The Companies Act, 2013 requires that in case of merger between a listed transferor company and an unlisted transferee company, transferee company would continue to be unlisted until it becomes listed. Shareholders of listed Company have the option to exit on payment of value of their shares, as otherwise they will continue as a shareholder of the unlisted company. the Payment to such shareholders willing to exit shall be made on pre-determined price formula or after valuation. Whereas; under Companies Act, 1956 there was no such provision. Therefore reverse merger of listed Company into an unlisted Company does not automatically result in a listing of surviving entity, which may be the unlisted Company.

BODY OF APPROVING MERGER

Approval of scheme requires an independent body of oversight and fairness. According to 1956 Companies Act , scheme of arrangement was to be approved by respective High Court which has jurisdiction over Acquirer and Target companies. Whereas; under Companies Act, 2013 National Company Law Tribunal will deal with matters related to Merger & Acquisition.

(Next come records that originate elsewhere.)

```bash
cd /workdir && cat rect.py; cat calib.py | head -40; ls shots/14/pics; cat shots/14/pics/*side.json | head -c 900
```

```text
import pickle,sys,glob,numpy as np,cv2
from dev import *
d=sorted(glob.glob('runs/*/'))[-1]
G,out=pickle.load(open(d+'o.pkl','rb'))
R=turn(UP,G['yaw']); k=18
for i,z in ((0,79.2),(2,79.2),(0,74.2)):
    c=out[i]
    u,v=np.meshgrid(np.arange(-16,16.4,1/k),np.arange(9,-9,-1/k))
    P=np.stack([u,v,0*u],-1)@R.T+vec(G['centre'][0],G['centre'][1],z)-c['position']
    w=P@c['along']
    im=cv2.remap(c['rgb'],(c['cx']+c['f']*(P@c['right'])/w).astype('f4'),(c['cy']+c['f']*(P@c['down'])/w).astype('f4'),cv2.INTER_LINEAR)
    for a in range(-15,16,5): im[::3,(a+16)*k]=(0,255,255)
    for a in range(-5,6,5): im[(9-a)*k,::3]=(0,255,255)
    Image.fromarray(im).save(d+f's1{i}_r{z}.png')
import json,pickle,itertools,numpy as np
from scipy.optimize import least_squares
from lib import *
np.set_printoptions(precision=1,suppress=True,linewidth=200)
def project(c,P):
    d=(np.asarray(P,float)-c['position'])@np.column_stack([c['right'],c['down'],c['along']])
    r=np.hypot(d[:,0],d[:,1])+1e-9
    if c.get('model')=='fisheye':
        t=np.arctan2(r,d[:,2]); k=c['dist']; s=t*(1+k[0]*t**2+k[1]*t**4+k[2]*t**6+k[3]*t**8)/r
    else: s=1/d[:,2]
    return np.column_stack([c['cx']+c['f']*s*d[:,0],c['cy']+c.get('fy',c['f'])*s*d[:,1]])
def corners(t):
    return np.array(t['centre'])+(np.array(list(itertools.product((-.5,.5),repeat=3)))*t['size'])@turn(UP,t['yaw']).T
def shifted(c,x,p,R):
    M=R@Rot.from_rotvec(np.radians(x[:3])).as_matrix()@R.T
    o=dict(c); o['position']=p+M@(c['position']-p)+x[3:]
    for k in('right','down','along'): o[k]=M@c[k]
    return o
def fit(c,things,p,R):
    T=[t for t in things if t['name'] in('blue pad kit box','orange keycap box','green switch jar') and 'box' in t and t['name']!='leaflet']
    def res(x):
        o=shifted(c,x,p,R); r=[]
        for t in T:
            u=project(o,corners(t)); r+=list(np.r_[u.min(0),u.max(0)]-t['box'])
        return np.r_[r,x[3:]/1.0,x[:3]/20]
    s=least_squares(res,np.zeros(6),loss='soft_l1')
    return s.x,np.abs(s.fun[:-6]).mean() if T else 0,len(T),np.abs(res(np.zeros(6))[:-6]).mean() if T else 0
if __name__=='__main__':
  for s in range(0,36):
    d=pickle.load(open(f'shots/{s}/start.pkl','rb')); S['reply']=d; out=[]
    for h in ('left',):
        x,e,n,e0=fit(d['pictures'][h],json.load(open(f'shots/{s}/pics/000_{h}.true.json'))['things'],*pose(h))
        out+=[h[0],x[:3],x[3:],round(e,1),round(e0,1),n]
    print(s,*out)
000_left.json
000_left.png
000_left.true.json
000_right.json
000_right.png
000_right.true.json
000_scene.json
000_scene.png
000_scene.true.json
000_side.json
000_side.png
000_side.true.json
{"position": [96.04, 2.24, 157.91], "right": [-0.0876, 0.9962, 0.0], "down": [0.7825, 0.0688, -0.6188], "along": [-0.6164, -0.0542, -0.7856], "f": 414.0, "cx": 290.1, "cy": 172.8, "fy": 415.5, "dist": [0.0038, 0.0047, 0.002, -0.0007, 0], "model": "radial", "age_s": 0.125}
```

NCLT would be one specified body dealing with cases opposed to multiple High Court in case of the companies falling under the jurisdiction of different high courts.

VALUATION REPORT

The 2013 Act makes it mandatory that notice of meeting to discuss a scheme must be accompanied by valuation report prepared by an expert whereas, Companies Act,1956 Act is silent on disclosing the valuation report to the stakeholders, as a matter of transparency and good corporate governance. Courts also required annexing of the valuation report to the application submitted before them.

CONCLUSION

It seems that Companies Act, 2013 makes merger process more efficient but it also has some obscurity which need to be modified in order to reduce or avoid any complexity in the process which can be identified once the corresponding sections are notified. The outbound mergers now being allowed (when notified) open an opportunity towards globalization.

Footnotes

1. yet to be notified

2. Section 391, 393 and 394 A of Companies Act, 1956

3. Section 230(5) of Companies Act, 2013

4. Section 234 of Companies Act, 2013

5. Small companies is defined in section 2(85) of Companies Act, 2013

6. Section 233 of Companies Act, 2013

7. Section 232(3)(h) of Companies ct, 2013

The content of this article is intended to provide a general guide to the subject matter. Specialist advice should be sought about your specific circumstances.